Even Exxon and Saudi Basic Industries Corp. have joined the fray, planning a $7 billion plastics facility that promises to reshape the region’s economic landscape.
But with each new facility comes a thirst for water that the city’s infrastructure has never been prepared to handle.
At the heart of this crisis is a simple yet devastating fact: the largest single industrial water user in Corpus Christi is the $7 billion plastics facility.
According to an insider, the plant alone consumes 13 million gallons of water daily—equivalent to 13 percent of the city’s total water supply.
Drew Molly, the former CEO of the city’s water utility, who recently stepped down, revealed that eight major companies currently tap into the city’s water network. ‘Every city wants to grow,’ Molly said, his voice tinged with resignation. ‘I think Corpus Christi was doing it in a reasonable way, but never had imagined a drought of this proportion.’

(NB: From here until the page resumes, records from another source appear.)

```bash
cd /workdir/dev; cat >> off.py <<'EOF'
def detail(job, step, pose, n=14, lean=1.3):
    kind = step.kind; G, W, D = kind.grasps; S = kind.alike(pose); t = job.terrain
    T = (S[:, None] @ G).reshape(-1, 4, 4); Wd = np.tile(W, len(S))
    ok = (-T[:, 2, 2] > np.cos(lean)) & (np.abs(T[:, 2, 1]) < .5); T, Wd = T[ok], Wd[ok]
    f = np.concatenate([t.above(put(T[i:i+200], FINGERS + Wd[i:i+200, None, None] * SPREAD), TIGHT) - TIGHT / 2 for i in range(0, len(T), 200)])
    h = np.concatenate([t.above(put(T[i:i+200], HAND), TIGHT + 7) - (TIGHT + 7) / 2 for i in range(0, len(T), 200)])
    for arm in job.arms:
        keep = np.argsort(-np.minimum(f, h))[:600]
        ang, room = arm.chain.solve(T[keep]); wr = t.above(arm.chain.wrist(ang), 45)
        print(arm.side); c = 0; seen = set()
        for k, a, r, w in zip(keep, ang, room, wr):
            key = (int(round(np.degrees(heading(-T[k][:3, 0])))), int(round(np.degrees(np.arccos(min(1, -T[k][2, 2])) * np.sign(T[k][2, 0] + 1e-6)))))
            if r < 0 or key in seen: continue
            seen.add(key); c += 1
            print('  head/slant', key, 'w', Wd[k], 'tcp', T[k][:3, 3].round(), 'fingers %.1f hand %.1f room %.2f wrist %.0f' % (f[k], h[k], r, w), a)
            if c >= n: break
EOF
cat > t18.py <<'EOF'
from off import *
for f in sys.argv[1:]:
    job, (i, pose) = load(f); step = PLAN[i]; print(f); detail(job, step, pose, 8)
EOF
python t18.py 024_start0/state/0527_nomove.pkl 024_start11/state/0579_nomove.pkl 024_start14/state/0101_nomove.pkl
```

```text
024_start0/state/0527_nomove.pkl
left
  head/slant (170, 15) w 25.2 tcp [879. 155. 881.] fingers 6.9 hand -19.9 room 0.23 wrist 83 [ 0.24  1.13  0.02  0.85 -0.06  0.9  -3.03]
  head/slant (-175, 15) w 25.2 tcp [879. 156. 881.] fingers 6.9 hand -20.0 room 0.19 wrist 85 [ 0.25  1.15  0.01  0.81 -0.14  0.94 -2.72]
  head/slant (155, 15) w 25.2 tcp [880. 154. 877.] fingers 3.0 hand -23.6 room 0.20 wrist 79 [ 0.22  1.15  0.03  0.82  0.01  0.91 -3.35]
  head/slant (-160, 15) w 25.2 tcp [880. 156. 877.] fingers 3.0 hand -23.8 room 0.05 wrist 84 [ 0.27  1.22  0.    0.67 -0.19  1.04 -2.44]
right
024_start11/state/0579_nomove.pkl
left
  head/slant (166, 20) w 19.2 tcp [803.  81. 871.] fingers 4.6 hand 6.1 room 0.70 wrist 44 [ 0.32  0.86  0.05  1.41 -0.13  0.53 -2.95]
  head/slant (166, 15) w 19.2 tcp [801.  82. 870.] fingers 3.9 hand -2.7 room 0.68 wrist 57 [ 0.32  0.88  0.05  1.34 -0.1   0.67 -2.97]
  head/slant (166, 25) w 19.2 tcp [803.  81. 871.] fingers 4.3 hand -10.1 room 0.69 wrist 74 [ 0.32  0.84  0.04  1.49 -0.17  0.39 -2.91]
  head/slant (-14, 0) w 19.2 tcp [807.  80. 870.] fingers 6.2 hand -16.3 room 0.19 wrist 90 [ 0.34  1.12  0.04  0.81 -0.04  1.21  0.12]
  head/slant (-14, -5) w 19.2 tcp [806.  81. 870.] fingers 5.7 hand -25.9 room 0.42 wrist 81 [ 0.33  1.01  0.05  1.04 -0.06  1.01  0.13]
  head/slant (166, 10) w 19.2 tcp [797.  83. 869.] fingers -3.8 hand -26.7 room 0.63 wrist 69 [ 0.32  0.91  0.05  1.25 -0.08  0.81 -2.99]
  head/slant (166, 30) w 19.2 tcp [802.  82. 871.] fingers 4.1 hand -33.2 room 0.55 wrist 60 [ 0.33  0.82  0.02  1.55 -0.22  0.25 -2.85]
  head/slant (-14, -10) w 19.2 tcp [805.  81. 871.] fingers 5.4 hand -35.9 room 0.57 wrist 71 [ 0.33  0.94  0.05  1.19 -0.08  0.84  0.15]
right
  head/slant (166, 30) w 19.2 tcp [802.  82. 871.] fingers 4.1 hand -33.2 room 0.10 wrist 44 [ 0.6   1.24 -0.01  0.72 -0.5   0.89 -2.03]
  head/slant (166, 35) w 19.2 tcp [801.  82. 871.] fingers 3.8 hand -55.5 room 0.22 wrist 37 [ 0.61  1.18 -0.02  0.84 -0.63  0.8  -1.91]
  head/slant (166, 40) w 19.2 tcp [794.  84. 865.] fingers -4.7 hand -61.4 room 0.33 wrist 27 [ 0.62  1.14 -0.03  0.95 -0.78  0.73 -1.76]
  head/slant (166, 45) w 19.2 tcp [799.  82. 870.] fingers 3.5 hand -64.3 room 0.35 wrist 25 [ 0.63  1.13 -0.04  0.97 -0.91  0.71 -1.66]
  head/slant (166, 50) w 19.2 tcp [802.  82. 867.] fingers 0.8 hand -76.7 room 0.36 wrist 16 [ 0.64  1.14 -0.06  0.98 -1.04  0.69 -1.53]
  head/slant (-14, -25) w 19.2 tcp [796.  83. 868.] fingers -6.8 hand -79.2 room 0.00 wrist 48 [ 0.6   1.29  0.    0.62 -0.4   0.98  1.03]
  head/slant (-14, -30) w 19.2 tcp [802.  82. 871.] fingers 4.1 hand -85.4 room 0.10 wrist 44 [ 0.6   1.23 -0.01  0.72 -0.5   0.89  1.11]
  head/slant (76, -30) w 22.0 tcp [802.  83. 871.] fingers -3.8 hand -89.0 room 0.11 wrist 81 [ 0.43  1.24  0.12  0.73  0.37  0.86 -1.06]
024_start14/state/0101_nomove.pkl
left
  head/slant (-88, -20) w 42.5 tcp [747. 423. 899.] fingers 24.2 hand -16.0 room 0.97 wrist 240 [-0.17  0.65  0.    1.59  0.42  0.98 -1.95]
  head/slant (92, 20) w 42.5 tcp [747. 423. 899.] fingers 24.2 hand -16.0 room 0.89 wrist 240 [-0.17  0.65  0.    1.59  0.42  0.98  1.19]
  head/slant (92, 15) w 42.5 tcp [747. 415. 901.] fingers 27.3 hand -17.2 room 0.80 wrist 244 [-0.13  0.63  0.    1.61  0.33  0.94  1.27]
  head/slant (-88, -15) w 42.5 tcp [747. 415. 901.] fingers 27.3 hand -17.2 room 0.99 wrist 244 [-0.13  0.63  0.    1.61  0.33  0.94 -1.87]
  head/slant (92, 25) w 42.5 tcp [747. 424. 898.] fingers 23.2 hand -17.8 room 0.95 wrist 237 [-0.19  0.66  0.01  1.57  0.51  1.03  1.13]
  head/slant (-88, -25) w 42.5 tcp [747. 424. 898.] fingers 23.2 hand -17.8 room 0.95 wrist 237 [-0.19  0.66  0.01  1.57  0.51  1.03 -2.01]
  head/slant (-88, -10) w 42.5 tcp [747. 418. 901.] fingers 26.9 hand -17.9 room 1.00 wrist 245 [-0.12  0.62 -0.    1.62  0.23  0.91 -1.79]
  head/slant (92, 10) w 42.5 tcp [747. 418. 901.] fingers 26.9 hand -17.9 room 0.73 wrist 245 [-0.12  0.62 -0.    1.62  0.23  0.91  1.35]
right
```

Faced with the looming specter of water scarcity, the city has pinned its hopes on a bold, albeit controversial, project: the construction of the first large-scale desalination plant in the United States.
The facility, slated for completion by 2028, aims to convert 36 million gallons of seawater from the Gulf into potable drinking water daily.
Initially, the plant was intended as a temporary lifeline, a way to buy time while the city grappled with the dual challenges of drought and industrial expansion.
But as the cost of the project has ballooned from $757 million to an estimated $1.2 billion, the dream of salvation has begun to crack under the weight of financial reality.
The financial reckoning has been swift and brutal.
Corpus Christi secured $757 million in low-interest loans from the state of Texas to fund the desalination project, but in September, the city was forced to halt the plan after costs surged.
By that point, the city had already borrowed $235 million from the state and spent $50 million of its own resources. ‘Once desalination is completed, there’s no way of stopping industry,’ said Sylvia Campos, a local council member who opposes the plant.
For her and others like her, the desalination project is not a solution—it’s a green light for the very industries that are draining the city’s resources. ‘It would do exactly what the city is trying to avoid,’ she warned, ‘benefit the large companies that are taking over.’
The clock is ticking.
Existing industry customers have been warned that water cuts could begin as early as November 2026, potentially plunging Corpus Christi into a full-blown water emergency.
In response, Exxon has pledged to explore alternative water sources, with a spokesperson telling the Wall Street Journal that the company is investing in water recycling technologies.
Other firms, according to Molly, are looking to tap into groundwater reserves to offset potential shortages.
But for the residents of Corpus Christi, the question remains: will these measures be enough to prevent a crisis that could redefine the city’s future?
As the desalination project teeters on the edge of viability, one thing is clear—the battle for water in Corpus Christi is far from over.